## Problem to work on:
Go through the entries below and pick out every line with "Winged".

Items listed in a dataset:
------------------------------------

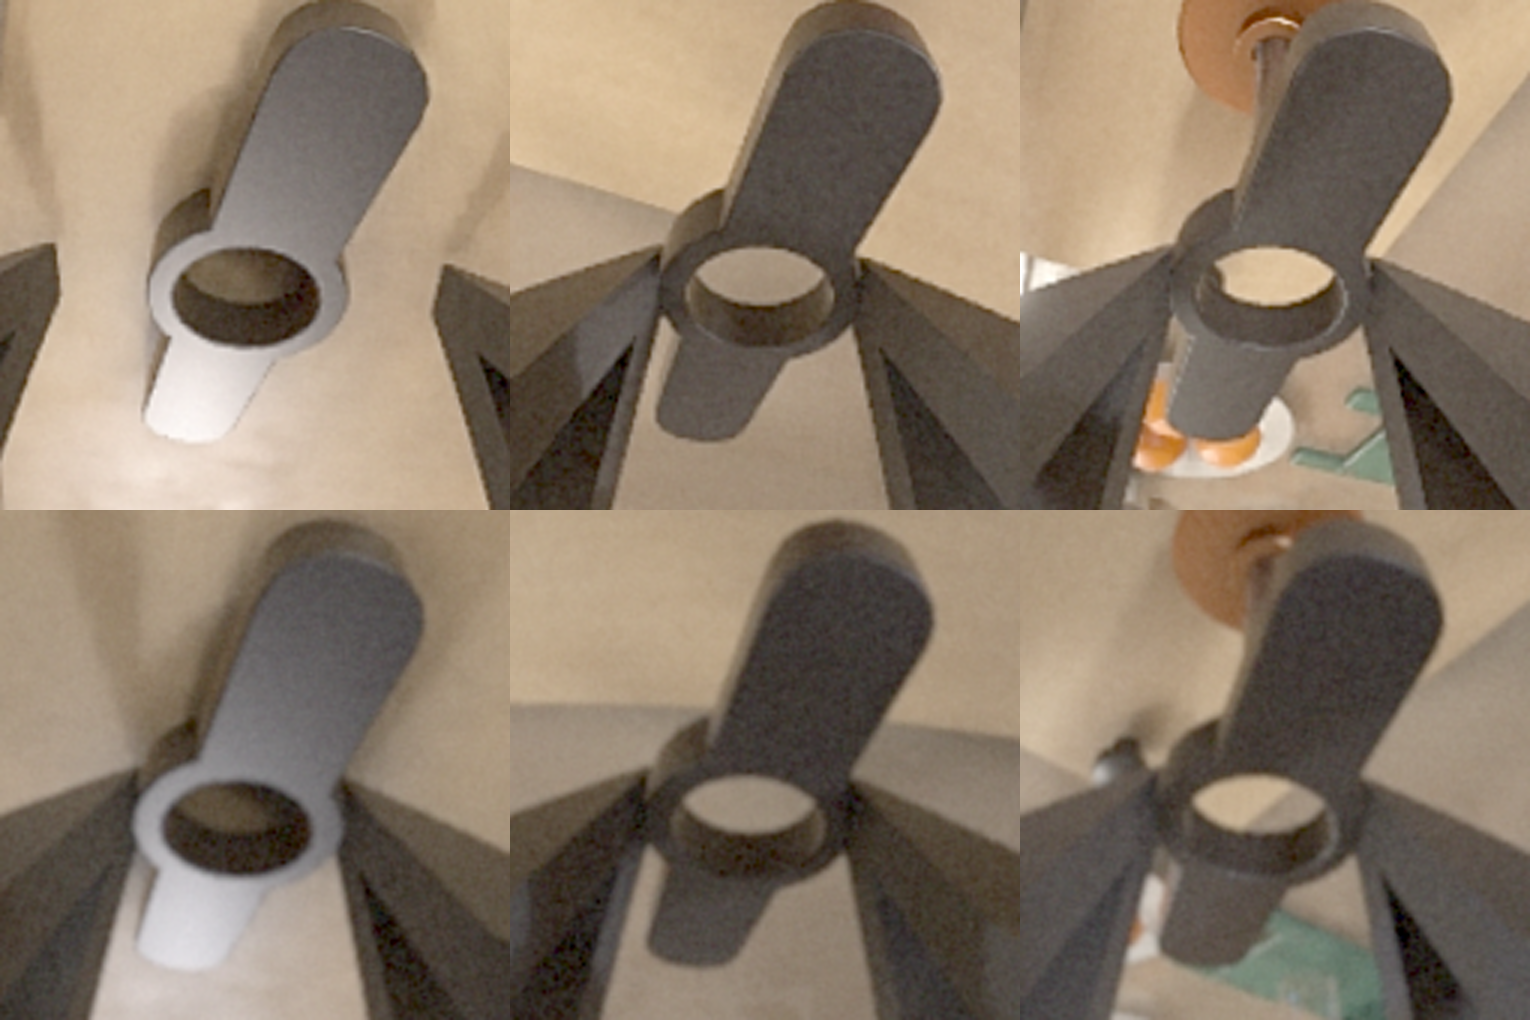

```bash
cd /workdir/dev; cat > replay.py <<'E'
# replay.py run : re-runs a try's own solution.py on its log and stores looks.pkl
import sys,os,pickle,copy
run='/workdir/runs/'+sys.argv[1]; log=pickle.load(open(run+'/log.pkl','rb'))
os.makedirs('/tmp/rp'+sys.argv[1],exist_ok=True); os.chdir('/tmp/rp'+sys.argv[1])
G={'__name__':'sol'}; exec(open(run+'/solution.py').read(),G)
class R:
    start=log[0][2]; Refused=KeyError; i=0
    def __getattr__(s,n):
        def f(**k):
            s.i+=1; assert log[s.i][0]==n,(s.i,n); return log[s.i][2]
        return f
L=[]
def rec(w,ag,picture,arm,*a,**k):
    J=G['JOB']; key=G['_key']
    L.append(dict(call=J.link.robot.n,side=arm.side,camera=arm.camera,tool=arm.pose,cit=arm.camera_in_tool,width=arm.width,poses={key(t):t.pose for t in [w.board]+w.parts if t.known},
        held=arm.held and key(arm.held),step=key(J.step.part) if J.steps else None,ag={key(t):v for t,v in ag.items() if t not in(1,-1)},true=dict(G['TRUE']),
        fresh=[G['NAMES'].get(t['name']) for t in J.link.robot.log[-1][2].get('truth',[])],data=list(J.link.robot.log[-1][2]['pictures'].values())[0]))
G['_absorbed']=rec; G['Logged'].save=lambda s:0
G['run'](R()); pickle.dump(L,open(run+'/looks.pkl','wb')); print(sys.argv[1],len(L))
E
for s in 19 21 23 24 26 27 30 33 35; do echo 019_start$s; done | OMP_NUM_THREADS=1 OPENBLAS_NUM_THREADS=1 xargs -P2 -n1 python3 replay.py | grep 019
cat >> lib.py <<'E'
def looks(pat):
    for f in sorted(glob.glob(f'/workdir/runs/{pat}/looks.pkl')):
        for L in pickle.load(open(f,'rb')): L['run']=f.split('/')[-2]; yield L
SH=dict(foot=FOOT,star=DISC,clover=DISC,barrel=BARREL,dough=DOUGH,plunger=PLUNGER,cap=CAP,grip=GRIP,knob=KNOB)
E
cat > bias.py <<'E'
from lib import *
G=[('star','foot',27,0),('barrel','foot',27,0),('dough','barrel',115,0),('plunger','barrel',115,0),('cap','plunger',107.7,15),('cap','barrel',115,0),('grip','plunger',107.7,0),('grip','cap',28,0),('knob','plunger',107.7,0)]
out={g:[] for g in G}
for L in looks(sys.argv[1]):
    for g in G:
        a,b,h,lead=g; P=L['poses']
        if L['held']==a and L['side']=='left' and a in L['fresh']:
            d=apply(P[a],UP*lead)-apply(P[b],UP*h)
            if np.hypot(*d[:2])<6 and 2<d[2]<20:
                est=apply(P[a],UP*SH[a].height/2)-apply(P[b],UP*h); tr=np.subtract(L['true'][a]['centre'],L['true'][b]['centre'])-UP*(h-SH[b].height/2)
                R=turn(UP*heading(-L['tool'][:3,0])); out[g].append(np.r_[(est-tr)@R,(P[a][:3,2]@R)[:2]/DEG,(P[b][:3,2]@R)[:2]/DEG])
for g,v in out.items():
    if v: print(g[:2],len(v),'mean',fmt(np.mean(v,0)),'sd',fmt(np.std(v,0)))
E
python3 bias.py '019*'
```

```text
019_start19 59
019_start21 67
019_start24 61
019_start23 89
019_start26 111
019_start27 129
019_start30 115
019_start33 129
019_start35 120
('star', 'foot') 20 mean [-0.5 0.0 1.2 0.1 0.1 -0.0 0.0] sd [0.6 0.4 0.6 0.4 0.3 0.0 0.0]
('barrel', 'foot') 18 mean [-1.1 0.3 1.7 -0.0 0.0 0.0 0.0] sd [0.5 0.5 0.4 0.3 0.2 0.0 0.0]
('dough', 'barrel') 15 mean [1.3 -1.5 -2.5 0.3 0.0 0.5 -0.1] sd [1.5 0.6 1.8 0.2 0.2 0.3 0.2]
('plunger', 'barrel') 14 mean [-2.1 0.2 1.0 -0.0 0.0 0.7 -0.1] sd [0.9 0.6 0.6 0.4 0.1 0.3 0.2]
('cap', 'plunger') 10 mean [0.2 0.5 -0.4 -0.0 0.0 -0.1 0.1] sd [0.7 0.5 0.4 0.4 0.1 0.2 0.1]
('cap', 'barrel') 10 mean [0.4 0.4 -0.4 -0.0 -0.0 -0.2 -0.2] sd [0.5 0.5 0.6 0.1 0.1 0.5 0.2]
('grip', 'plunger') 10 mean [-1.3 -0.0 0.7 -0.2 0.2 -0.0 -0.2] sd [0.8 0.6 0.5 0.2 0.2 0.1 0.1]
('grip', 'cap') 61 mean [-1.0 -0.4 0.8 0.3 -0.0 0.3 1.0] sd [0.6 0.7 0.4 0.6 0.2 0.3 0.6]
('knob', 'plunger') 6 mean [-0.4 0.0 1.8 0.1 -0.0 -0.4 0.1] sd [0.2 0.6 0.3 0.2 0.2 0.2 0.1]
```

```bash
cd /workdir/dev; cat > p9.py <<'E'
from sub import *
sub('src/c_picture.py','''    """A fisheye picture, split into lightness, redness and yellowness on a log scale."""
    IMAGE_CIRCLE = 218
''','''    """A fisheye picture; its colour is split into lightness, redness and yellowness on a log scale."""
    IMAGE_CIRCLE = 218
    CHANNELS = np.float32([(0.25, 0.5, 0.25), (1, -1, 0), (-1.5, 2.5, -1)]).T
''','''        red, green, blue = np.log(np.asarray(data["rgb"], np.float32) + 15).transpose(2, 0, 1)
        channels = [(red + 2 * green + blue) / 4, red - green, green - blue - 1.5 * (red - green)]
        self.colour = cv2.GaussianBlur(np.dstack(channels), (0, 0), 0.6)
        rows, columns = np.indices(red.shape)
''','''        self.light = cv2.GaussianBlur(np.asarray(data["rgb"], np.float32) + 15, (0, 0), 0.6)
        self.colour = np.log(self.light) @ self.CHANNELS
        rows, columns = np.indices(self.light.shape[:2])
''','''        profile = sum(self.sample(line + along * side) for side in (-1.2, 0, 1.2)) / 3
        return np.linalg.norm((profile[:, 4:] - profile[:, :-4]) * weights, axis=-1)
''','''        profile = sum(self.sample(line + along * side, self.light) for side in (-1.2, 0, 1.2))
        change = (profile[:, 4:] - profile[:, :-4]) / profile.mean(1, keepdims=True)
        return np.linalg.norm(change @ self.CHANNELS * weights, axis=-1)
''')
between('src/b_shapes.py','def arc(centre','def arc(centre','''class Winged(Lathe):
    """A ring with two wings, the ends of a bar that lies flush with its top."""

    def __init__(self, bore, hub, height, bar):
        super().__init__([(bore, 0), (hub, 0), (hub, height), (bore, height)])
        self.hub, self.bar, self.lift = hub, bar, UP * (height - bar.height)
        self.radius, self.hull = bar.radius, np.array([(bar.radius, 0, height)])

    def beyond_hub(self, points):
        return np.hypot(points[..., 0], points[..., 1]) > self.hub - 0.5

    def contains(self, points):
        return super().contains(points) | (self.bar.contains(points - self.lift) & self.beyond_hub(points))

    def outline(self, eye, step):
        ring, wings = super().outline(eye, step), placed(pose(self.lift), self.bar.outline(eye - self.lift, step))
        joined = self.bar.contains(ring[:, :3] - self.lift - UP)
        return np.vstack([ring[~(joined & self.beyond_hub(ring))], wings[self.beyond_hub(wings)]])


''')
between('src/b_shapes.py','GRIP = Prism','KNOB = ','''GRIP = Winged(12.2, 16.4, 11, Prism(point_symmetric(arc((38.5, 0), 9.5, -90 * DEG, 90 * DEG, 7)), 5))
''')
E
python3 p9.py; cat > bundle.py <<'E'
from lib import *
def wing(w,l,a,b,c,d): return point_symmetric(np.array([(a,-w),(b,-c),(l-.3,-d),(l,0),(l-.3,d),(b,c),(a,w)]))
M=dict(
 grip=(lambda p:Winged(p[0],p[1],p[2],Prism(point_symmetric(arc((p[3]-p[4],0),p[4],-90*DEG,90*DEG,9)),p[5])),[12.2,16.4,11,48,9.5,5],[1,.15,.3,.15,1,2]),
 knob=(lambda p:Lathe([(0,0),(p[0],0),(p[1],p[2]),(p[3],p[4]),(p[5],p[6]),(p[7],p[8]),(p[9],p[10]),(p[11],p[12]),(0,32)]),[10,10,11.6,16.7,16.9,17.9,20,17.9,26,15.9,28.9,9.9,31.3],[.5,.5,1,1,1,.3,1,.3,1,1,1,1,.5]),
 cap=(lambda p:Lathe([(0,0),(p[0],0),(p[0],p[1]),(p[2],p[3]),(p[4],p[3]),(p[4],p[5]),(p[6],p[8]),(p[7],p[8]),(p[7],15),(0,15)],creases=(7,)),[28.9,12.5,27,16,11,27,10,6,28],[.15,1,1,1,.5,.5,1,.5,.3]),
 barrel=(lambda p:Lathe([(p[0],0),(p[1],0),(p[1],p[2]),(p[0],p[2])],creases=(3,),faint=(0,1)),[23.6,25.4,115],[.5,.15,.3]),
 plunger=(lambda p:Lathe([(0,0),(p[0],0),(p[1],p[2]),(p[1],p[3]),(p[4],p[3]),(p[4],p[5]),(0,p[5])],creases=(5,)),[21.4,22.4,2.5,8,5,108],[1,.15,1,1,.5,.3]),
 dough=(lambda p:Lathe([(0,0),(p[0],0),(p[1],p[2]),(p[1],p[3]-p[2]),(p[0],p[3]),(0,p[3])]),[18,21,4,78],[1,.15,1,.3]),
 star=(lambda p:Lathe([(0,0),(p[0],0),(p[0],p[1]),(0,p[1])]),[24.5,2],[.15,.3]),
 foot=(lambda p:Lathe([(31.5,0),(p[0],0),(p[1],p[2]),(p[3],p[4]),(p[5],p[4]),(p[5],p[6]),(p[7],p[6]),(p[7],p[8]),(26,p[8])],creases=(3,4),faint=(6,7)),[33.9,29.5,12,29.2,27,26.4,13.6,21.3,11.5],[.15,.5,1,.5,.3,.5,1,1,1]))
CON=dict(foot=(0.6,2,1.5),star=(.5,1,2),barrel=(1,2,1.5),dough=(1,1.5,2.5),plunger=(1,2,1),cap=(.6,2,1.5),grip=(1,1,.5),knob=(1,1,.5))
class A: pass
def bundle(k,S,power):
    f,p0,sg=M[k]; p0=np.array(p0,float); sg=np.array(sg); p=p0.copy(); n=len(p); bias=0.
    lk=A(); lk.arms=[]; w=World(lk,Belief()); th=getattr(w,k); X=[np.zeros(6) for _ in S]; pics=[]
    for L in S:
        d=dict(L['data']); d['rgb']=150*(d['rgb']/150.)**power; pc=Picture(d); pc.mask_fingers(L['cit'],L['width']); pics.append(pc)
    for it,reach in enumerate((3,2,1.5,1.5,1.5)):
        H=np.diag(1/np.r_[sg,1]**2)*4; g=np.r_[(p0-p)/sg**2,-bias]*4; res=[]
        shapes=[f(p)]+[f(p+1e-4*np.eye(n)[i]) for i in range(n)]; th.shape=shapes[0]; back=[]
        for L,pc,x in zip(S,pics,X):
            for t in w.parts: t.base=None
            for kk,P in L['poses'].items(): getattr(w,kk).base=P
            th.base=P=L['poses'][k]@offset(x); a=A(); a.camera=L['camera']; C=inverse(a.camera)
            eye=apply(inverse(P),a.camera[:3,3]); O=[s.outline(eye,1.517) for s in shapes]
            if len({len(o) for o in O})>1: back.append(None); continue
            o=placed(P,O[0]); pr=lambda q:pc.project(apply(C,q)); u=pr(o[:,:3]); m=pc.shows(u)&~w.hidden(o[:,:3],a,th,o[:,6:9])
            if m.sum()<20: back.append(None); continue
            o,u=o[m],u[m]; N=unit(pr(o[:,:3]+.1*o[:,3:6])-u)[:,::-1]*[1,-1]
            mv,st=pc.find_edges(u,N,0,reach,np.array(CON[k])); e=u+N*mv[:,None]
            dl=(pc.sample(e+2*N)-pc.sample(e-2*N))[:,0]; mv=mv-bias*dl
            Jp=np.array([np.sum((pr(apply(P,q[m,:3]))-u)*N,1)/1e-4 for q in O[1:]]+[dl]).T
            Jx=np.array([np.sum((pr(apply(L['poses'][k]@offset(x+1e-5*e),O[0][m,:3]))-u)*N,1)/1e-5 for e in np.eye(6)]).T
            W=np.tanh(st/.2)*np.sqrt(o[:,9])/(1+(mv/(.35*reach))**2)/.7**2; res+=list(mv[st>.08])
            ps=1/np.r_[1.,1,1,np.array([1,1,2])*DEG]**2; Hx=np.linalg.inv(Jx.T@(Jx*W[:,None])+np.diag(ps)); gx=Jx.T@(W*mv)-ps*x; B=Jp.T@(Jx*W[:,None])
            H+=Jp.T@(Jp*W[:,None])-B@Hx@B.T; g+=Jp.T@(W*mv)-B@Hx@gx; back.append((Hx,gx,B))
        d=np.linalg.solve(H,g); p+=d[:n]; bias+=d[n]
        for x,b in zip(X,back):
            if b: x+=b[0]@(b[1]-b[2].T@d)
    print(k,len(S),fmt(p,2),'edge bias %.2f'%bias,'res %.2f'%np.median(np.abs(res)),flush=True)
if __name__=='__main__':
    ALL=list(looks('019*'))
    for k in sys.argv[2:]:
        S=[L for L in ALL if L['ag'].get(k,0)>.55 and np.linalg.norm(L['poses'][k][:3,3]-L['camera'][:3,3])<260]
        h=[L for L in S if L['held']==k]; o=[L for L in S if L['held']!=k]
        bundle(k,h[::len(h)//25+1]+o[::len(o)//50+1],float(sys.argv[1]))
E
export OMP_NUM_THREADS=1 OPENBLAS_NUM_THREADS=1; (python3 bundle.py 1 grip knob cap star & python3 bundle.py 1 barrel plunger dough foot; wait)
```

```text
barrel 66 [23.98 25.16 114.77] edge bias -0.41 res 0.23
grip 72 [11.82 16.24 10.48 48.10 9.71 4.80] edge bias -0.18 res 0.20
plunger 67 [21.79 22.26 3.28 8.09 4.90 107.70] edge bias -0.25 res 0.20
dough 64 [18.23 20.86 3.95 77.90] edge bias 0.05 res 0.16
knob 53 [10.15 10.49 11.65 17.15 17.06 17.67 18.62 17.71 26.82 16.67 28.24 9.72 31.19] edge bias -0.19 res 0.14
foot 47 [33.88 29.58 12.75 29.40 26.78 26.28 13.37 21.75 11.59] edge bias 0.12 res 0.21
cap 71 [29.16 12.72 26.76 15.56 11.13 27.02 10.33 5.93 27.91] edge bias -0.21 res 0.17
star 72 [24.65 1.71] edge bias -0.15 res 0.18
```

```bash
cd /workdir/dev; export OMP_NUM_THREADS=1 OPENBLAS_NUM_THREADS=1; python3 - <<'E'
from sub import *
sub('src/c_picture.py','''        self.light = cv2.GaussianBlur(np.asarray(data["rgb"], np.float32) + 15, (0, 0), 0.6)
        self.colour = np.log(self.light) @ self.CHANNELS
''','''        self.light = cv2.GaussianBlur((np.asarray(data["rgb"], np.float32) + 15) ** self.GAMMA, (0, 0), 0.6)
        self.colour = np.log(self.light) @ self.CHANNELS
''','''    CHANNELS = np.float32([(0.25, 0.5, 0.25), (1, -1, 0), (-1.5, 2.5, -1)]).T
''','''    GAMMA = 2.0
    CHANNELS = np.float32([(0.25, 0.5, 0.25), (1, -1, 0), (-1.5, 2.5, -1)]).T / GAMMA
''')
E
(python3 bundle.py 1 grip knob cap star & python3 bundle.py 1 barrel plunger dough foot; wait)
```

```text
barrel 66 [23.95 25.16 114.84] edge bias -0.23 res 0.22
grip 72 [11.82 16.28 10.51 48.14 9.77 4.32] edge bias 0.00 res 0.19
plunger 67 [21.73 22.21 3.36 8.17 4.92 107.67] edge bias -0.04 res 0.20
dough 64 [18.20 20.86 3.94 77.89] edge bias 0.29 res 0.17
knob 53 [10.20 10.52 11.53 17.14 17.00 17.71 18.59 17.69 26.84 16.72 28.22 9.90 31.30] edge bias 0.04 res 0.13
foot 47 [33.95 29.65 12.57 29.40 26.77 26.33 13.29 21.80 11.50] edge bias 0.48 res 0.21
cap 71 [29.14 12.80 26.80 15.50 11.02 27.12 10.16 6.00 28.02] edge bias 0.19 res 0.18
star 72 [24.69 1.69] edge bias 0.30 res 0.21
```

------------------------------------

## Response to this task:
between('src/b_shapes.py','def arc(centre','def arc(centre','''class Winged(Lathe):
between('src/b_shapes.py','GRIP = Prism','KNOB = ','''GRIP = Winged(12.2, 16.4, 11, Prism(point_symmetric(arc((38.5, 0), 9.5, -90 * DEG, 90 * DEG, 7)), 5))
 grip=(lambda p:Winged(p[0],p[1],p[2],Prism(point_symmetric(arc((p[3]-p[4],0),p[4],-90*DEG,90*DEG,9)),p[5])),[12.2,16.4,11,48,9.5,5],[1,.15,.3,.15,1,2]),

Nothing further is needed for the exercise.